The gatherings are social events — people bring karaoke machines and speakers to the park to dance and sing. They bring thermoses to Ikea to fill with free coffee, and sit around birch and plastic white tables swapping stories about their childhoods.

There are regulars, including Ma Guoying, 64, who has a warm smile and likes to wear bright colors and large, round glasses. She has spent a lot of time at Ikea and People’s Park over the past several months. Her friend Zhang Xiaolan, 66, has been coming for a decade.

Neither of them has had much luck finding a man. The older ones always seem to want younger women.

But it’s an activity that fills up a few hours of the day.

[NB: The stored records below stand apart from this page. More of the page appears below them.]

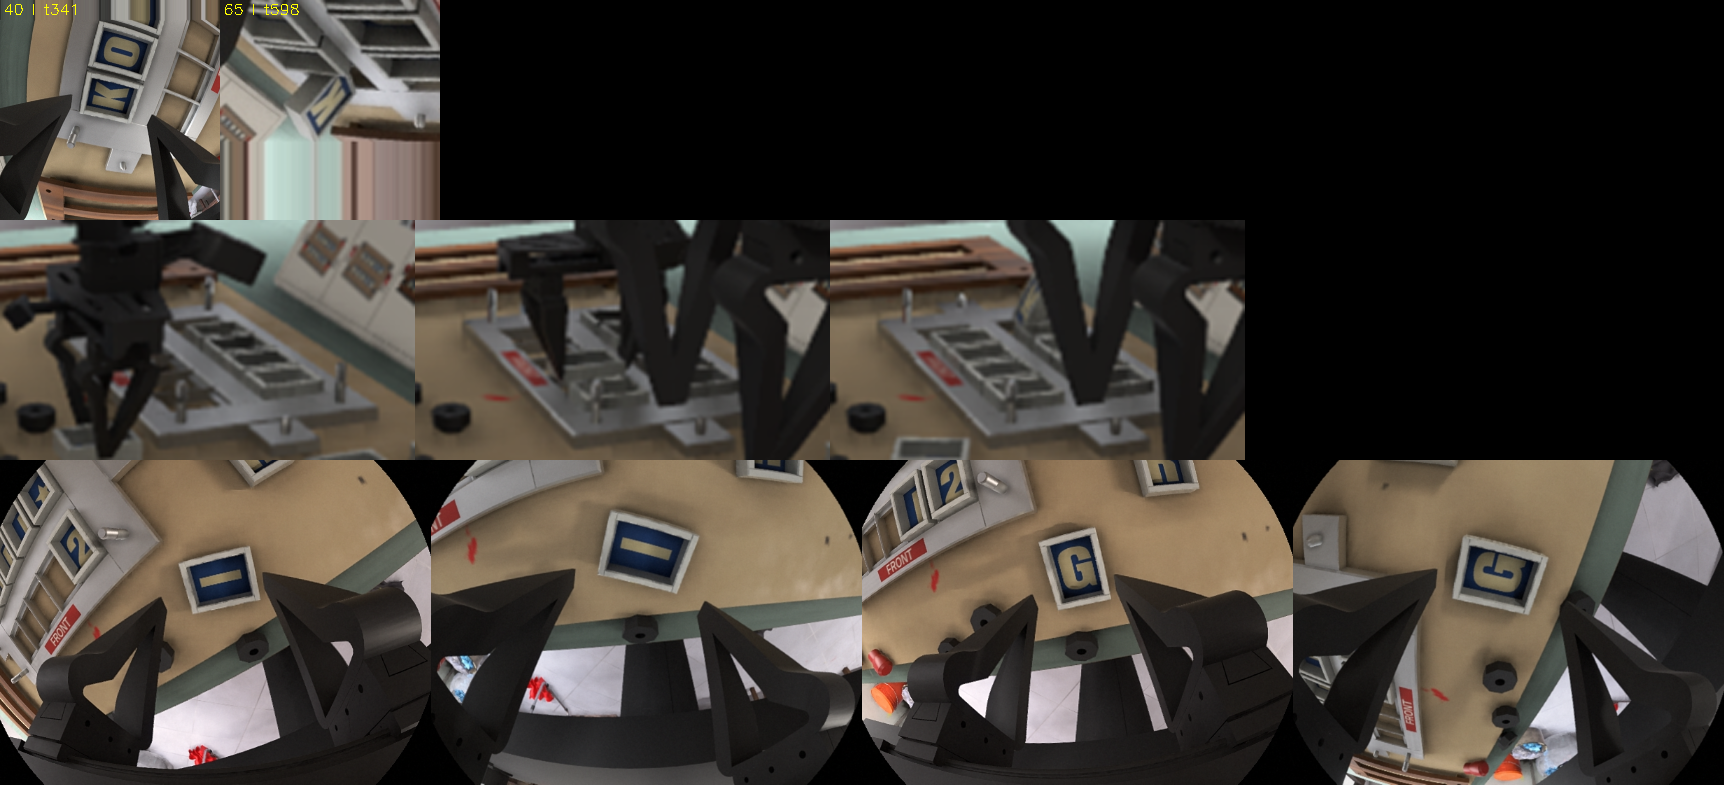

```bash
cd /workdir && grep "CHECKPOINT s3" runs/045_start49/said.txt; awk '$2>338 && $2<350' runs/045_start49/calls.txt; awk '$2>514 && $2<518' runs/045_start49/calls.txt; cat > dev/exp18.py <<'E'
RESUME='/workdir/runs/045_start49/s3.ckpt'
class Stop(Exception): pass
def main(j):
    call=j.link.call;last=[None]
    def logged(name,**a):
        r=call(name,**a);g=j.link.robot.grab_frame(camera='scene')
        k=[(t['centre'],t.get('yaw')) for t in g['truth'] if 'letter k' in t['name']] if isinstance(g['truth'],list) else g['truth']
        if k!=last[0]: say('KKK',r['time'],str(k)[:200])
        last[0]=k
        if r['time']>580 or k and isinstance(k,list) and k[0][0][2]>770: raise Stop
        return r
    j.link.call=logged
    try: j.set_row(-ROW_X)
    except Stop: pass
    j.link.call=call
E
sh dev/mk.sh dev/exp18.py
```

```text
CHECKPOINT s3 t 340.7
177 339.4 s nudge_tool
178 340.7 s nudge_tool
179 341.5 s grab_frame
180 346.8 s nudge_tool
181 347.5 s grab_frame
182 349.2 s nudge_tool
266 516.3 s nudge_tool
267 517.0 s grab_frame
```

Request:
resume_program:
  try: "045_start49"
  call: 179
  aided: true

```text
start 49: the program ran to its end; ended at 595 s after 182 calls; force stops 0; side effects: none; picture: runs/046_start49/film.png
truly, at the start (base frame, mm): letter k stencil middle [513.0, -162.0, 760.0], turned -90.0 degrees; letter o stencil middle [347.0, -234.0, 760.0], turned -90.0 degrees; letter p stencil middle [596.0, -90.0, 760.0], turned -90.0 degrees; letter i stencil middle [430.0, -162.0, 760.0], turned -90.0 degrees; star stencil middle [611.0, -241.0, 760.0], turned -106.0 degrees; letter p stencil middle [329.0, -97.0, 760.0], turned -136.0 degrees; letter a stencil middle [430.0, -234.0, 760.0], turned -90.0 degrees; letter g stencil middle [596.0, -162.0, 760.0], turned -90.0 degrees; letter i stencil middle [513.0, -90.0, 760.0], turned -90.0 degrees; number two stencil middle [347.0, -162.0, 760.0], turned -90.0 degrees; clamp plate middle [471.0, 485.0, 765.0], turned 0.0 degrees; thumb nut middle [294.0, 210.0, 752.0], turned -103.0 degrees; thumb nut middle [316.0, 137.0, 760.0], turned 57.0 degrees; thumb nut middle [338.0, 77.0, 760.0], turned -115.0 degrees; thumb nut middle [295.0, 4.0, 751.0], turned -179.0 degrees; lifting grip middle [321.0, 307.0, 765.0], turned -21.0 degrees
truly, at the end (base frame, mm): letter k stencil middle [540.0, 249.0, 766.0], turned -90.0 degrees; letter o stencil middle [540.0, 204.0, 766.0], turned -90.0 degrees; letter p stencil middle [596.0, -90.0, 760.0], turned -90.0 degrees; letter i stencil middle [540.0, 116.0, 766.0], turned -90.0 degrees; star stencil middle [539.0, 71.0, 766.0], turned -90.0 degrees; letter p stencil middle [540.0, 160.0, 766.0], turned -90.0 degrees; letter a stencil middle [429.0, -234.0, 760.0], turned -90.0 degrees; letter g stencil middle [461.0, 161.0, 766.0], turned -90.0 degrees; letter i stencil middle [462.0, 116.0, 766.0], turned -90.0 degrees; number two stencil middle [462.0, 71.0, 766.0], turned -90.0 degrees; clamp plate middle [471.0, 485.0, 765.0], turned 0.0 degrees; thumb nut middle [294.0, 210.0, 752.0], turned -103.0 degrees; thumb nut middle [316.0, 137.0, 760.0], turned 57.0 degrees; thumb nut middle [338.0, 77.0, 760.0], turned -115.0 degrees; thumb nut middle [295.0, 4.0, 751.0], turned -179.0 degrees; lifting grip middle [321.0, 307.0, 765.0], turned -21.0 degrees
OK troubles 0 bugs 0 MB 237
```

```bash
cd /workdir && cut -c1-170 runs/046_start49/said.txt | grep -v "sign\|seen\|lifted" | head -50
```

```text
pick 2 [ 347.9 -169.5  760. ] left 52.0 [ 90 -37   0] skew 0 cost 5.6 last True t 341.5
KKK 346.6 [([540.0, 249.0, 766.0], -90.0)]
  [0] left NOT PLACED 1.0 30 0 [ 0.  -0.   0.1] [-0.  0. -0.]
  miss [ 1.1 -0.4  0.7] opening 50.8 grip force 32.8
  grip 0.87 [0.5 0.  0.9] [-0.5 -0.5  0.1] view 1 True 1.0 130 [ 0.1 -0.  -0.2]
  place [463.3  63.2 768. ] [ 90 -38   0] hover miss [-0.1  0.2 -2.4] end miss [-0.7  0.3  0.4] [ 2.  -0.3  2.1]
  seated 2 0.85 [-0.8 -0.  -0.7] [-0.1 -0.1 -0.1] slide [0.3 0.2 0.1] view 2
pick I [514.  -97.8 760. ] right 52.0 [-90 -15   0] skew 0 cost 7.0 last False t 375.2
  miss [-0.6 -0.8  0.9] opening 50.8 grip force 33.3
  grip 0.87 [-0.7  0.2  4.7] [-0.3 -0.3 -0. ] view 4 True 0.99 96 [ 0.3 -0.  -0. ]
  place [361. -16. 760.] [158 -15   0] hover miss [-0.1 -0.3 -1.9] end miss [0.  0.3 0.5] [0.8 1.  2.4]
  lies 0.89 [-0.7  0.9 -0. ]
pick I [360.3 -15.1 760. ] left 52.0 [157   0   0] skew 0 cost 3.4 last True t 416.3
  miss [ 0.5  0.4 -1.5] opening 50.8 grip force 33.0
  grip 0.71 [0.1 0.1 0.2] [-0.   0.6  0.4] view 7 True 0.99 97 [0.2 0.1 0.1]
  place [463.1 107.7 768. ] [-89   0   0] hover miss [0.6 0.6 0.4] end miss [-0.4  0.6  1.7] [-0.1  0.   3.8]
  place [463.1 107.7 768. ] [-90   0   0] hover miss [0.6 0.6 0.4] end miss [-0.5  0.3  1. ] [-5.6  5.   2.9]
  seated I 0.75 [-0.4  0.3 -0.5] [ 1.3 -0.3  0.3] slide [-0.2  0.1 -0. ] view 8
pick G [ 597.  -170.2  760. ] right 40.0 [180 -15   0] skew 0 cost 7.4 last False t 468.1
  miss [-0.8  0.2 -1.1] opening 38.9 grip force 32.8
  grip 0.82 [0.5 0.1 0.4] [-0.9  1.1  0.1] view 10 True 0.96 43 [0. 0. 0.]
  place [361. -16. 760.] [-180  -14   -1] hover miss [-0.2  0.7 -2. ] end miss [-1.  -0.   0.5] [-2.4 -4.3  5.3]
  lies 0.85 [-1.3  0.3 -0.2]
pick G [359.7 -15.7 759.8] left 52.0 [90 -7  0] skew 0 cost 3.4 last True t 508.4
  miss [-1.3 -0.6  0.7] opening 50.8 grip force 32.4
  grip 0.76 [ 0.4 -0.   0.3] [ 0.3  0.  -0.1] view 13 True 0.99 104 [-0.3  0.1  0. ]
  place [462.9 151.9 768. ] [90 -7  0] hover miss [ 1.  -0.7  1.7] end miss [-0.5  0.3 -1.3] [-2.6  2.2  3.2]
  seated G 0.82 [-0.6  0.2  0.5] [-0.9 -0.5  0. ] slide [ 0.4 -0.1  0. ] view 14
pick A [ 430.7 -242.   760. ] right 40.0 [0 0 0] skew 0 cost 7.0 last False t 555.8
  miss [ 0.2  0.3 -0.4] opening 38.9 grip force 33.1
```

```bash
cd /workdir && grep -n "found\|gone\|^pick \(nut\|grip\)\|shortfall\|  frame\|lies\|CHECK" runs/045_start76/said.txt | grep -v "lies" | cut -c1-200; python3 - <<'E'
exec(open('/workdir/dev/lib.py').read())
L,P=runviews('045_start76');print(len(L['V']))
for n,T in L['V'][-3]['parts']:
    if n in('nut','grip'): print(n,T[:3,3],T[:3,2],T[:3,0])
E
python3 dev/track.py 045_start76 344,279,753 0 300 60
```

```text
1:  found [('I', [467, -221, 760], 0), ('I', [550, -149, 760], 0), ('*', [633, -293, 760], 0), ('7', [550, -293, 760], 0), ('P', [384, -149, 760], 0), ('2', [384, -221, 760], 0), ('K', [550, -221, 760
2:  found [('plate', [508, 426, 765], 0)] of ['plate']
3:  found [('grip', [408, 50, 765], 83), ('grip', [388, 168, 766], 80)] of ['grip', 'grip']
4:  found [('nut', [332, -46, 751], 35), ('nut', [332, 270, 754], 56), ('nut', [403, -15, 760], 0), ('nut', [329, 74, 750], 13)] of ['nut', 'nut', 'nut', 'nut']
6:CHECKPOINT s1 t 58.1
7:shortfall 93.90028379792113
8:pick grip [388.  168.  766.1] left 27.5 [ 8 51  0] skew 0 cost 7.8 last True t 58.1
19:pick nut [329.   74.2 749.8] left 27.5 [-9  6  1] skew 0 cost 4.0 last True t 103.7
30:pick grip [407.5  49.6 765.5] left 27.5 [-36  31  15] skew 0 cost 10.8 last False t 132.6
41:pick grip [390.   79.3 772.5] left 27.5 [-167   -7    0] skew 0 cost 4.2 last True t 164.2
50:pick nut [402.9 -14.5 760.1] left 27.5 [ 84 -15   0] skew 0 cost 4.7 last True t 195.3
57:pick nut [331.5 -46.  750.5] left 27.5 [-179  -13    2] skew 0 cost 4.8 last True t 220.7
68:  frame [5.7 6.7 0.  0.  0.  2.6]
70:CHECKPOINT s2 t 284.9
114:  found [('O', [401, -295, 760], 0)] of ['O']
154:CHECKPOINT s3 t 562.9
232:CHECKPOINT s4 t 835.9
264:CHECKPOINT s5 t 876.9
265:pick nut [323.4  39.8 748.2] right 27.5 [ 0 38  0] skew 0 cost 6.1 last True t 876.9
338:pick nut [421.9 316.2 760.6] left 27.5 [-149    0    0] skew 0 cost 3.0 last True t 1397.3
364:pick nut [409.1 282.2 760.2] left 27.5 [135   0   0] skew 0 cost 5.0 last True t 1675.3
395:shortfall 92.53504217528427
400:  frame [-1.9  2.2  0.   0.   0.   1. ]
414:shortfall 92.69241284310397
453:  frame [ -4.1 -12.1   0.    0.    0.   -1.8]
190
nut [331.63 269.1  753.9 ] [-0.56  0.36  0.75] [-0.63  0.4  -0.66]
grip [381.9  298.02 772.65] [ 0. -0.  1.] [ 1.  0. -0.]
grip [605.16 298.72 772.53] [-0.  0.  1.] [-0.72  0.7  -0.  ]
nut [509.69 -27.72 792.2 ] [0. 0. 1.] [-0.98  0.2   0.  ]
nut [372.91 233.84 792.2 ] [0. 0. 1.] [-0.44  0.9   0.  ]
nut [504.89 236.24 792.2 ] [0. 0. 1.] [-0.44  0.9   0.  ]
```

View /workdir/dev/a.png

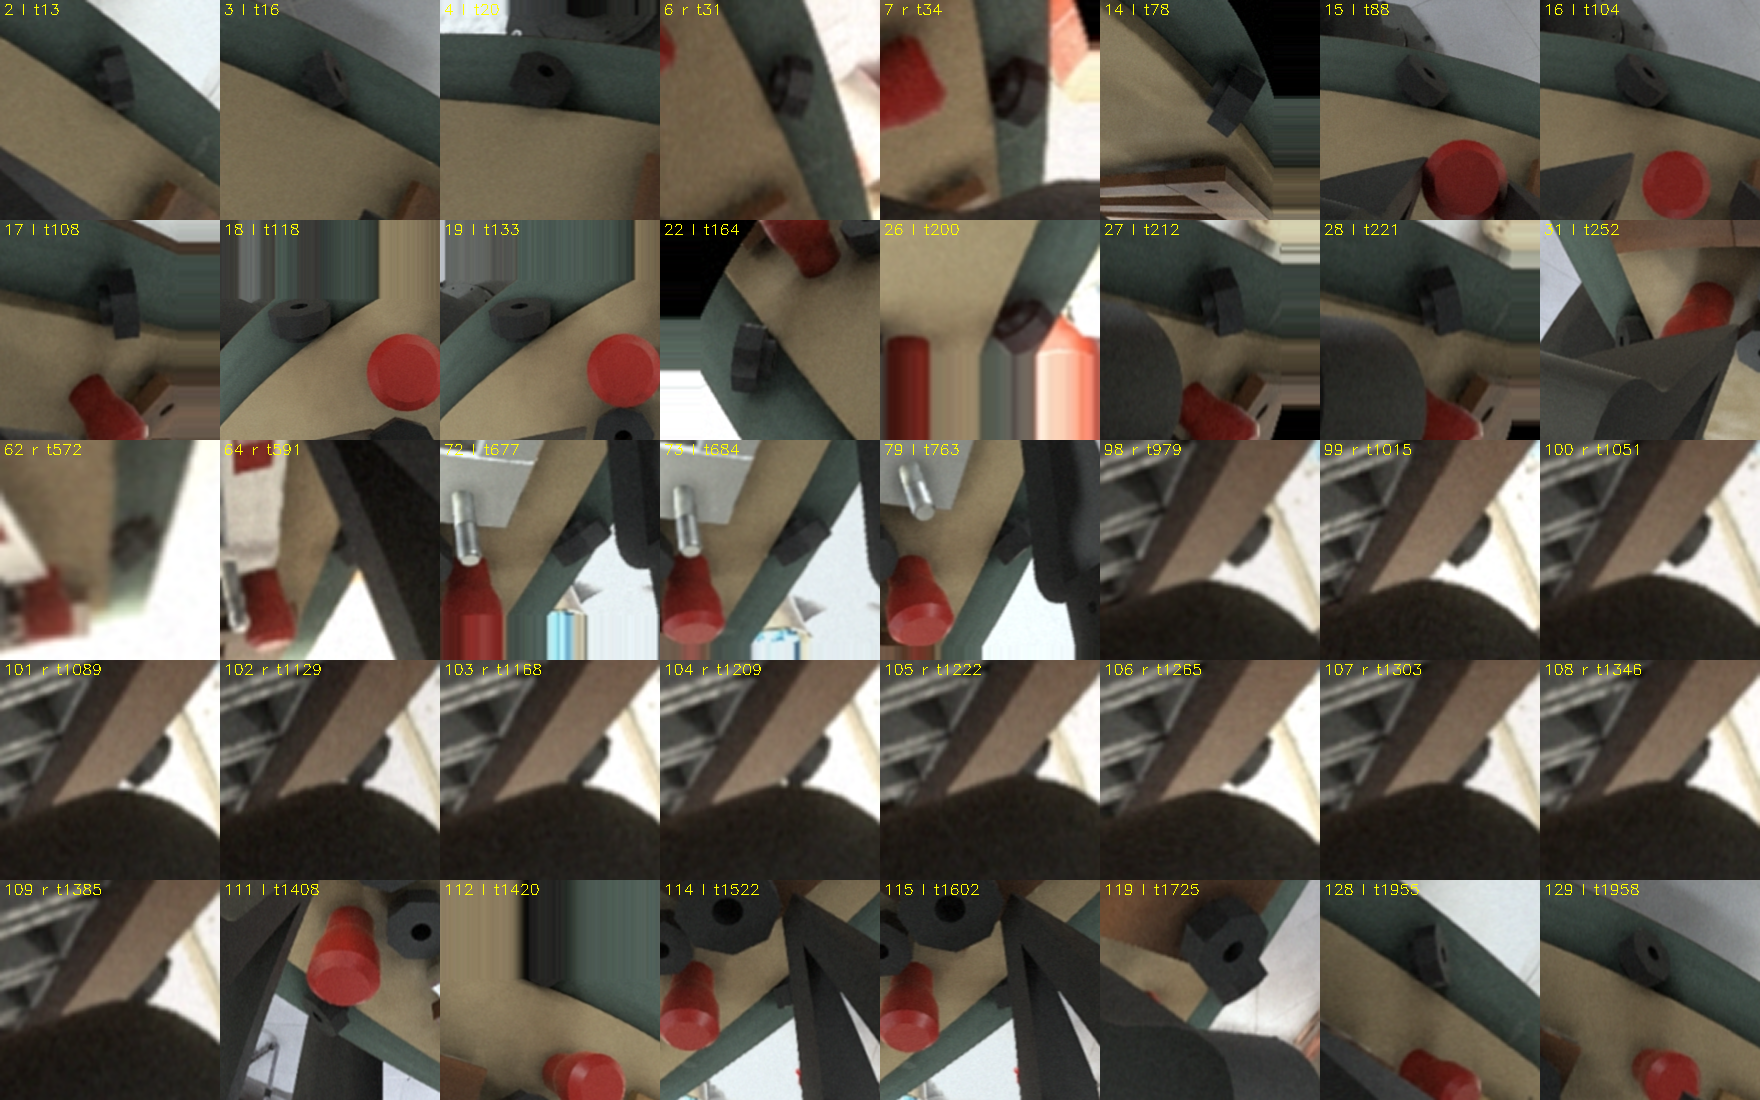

“If we stay at home 24 hours a day, our brains would deteriorate,” Ma said. Divorced and retired many years ago, she said it was lonely at home. Her daughter calls only occasionally, mostly just to check on her.

A leafy plot of land at the center of Shanghai, People’s Park has a long history of serving as a meeting place, first for gamblers, then for student protesters and those hoping to practice their English. Today, it is better known for its “marriage market,” a place where parents return weekend after weekend with relentless optimism about finding a match for their unmarried and childless offspring. They bring resumes with personal details such as the height and weight of their children, and they boast of attributes such as IQ level, university degrees and test scores.

It seemed only natural that the park could also become a meeting point for another kind of romantic hopeful: the retired and bored.

“Gradually, someone thought if the children could find a partner, so can the parents,” said Liu Qiyu, who was dressed in a blue velvet corduroy sweatsuit and accessorized with a gold watch, chains and a silk scarf. As older men and women began to crowd around in groups nearby, Liu explained that he wasn’t looking for someone himself.

“I came here once or twice, looking for the other half, but I couldn’t find one,” he said.

Like the weekend park meetups, Tuesdays at Ikea tend to attract people between the ages of 60 and 80 looking for what has become known in China as “twilight love.”

For a few hours in the afternoon, the Swedish furniture retailer has the feel of a social club. The second floor of the store has some of the usual weekday traffic — shoppers who amble through the cafeteria’s metal stanchions picking out the famous meatballs, almond cakes and lingonberry juice. But many more have come for something other than Swedish fare, some bringing their own food and loitering from table to table, pulling chairs up to where friends and acquaintances are seated.

In the brightly lit bathroom, off to the side of the shop floor, women gather to gossip. One is putting on lipstick.

Online dating isn’t really a thing for the men and women here. They have smartphones, or at least they have the means to buy one, but most say they don’t want to search for a partner online.

“When it comes to buying things, I go online,” said Li Zhiming, 69, who had styled his black hair with gel and was wearing eyeliner and bell bottoms. “I don’t think online dating is reliable.”

Li said his wife had left him and their young son to go abroad in 1996, the early years of China’s reform and economic opening. He has been alone ever since. After retiring from a job as an engineer nine years ago, he started to plan his days with activities. He plays cards, dances to Latin music and can sing.

“I have my own apartment, a pension and a healthy body,” Li said.

He said he wanted to find a woman who was “young and beautiful.” In exchange, he promised to cook and take care of her. “I am lonely at home,” he said.

Zheng Yue, 70, chose to sit alone and wait for someone to come to her. Like many other women here, she did not want to give her full identity, instead providing the name she used on her public social media account.

Zheng, whose husband was a former police officer and died from an injury he had suffered years earlier, is looking for a man who is “knowledgeable, sensible, mature, stable, amiable and kind.” Someone, she added, whom she could “hold hands with for a lifetime.”

It takes a lot for women to come to these gatherings, she said. They tend to be more shy about finding a new partner.

“We are brave enough to come by ourselves and take the first step.”